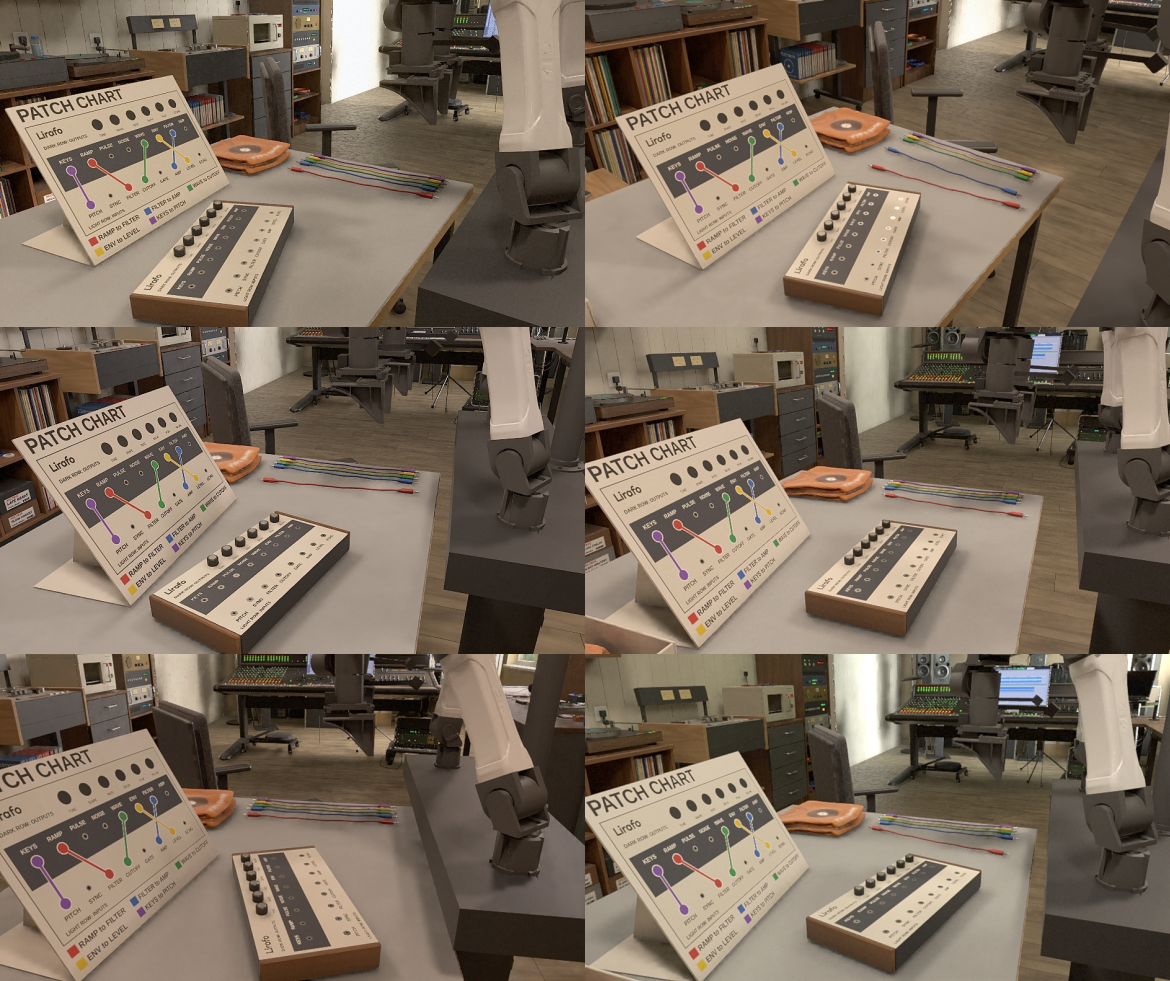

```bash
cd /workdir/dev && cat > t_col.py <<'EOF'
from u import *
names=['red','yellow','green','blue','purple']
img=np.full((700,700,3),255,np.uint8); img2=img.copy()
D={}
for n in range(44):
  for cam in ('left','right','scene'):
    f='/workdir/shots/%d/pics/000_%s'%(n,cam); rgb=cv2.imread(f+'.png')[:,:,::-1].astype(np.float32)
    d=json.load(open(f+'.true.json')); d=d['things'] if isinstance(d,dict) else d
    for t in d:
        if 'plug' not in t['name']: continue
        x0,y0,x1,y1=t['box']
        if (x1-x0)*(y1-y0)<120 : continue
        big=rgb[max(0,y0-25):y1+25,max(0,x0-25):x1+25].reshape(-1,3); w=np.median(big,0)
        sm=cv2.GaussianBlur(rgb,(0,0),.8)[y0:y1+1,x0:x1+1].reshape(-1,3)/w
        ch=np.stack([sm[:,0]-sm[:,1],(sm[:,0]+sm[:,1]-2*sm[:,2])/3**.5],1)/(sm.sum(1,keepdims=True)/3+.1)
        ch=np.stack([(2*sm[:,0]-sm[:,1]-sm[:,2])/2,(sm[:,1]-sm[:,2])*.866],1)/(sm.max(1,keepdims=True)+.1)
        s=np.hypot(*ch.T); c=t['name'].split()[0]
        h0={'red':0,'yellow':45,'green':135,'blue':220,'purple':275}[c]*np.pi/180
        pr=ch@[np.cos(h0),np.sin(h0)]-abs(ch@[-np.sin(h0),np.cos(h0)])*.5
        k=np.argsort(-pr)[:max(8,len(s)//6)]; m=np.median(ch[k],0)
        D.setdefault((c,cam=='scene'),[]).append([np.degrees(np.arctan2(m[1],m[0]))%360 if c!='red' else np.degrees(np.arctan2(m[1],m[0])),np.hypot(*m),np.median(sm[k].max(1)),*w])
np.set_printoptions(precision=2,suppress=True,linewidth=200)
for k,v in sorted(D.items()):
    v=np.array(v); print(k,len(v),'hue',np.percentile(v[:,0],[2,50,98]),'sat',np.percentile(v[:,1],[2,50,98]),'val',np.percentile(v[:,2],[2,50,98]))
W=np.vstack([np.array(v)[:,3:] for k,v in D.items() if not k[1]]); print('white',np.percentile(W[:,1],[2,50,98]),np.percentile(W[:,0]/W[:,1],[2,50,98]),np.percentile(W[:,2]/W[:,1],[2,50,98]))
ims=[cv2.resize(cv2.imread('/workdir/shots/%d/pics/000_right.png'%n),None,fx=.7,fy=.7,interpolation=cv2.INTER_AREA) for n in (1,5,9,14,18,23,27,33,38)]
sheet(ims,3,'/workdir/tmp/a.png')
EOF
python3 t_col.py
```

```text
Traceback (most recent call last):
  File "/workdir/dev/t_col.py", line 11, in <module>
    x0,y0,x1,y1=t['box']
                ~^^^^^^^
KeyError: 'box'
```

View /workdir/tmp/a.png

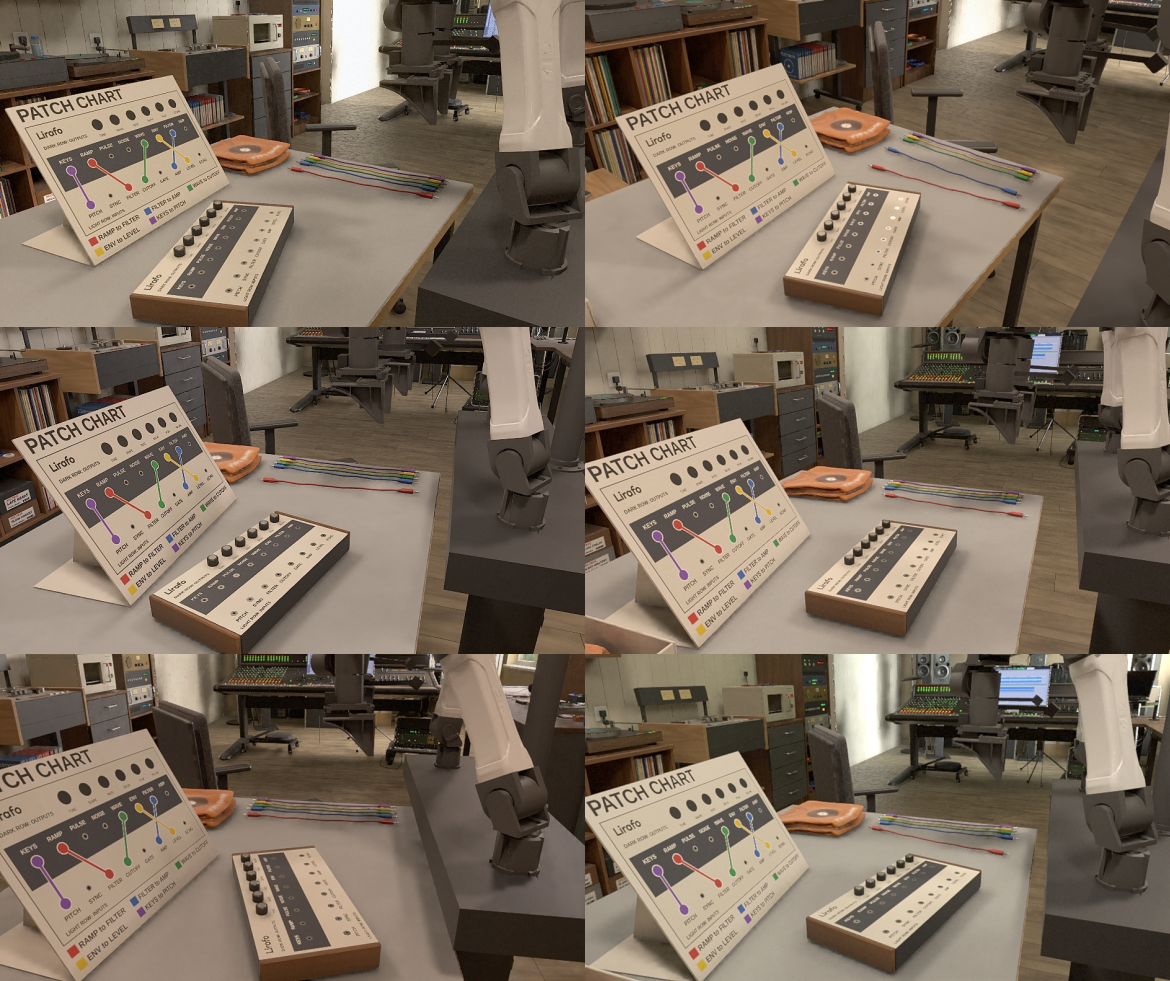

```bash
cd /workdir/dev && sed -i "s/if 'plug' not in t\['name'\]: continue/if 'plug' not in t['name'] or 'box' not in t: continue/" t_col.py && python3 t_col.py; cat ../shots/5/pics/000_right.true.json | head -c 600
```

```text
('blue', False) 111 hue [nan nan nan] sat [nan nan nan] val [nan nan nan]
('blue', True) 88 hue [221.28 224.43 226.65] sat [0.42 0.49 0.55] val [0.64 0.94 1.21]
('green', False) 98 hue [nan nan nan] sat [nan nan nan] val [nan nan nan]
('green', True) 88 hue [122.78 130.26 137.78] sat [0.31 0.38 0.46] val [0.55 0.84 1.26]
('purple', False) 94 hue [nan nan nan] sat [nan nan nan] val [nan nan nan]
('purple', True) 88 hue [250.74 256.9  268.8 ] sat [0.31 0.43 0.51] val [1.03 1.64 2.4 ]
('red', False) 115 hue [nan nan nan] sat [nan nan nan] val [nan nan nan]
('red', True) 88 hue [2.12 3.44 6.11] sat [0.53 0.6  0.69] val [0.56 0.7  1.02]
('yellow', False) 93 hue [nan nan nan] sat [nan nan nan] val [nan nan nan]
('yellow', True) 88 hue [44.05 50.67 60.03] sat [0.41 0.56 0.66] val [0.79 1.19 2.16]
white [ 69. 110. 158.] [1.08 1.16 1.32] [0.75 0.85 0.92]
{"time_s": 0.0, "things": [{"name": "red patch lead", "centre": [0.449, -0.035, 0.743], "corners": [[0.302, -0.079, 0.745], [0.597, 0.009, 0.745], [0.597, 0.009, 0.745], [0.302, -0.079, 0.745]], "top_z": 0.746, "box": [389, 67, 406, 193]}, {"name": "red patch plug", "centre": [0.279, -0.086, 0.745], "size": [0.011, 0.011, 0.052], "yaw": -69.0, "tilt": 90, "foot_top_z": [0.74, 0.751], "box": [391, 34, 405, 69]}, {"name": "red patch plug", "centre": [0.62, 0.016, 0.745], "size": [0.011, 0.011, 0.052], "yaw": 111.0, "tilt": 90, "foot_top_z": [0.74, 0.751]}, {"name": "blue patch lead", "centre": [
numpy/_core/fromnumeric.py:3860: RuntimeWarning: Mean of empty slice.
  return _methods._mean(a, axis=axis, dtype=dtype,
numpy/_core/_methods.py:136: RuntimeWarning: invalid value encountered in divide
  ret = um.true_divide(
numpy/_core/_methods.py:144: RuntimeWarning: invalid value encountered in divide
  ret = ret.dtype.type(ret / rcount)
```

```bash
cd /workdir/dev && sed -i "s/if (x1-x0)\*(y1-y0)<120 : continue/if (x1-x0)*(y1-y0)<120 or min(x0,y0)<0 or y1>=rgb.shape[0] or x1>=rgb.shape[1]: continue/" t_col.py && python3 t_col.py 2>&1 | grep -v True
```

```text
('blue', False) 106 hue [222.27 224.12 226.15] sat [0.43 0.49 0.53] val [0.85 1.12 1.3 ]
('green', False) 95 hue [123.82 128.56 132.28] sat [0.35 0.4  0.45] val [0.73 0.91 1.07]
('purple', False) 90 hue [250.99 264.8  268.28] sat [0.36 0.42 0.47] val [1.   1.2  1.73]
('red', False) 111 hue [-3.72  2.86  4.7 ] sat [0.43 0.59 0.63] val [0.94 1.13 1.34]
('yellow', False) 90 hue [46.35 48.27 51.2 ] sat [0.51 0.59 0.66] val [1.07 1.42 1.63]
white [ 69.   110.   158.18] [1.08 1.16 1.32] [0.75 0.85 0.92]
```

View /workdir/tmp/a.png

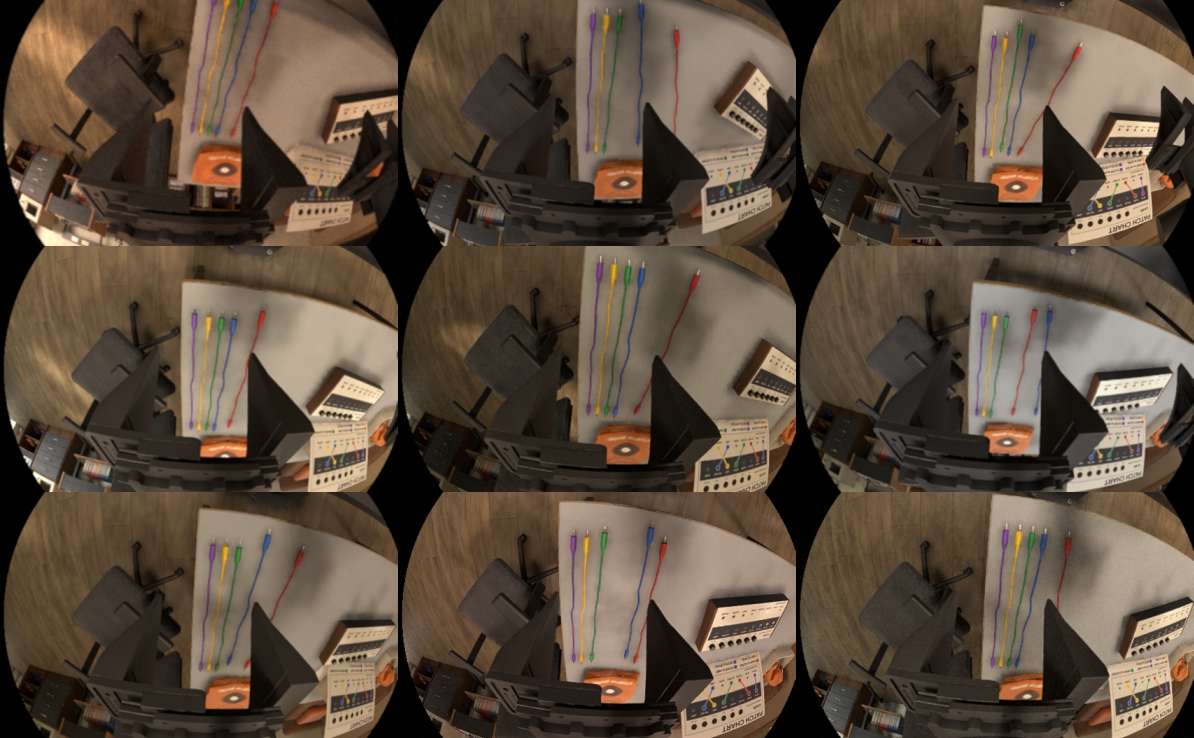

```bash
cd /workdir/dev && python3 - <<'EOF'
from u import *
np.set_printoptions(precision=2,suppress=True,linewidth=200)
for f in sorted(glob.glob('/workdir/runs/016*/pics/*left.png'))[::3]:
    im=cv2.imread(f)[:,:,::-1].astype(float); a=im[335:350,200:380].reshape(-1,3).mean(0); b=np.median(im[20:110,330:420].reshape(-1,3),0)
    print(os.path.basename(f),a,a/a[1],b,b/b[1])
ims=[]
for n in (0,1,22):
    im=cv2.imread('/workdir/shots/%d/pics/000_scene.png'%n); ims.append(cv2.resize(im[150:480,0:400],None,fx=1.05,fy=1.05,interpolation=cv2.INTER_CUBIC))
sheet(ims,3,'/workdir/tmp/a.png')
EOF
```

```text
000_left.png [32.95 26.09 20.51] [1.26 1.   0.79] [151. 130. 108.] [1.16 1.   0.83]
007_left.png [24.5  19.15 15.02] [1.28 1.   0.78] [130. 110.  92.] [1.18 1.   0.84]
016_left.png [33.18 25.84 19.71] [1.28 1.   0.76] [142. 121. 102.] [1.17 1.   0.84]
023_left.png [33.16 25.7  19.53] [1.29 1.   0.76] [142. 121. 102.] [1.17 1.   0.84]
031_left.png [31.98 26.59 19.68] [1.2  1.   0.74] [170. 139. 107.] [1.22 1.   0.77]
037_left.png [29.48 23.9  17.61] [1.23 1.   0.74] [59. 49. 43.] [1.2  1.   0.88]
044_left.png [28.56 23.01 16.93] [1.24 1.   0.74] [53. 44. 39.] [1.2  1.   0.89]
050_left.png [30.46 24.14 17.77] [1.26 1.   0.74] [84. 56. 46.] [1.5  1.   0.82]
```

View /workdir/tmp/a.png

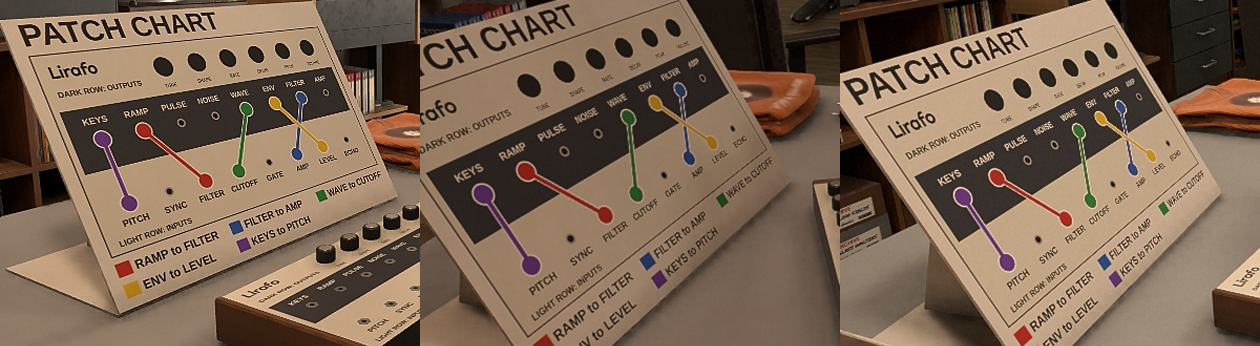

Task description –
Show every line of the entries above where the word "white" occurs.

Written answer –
W=np.vstack([np.array(v)[:,3:] for k,v in D.items() if not k[1]]); print('white',np.percentile(W[:,1],[2,50,98]),np.percentile(W[:,0]/W[:,1],[2,50,98]),np.percentile(W[:,2]/W[:,1],[2,50,98]))
white [ 69. 110. 158.] [1.08 1.16 1.32] [0.75 0.85 0.92]
white [ 69.   110.   158.18] [1.08 1.16 1.32] [0.75 0.85 0.92]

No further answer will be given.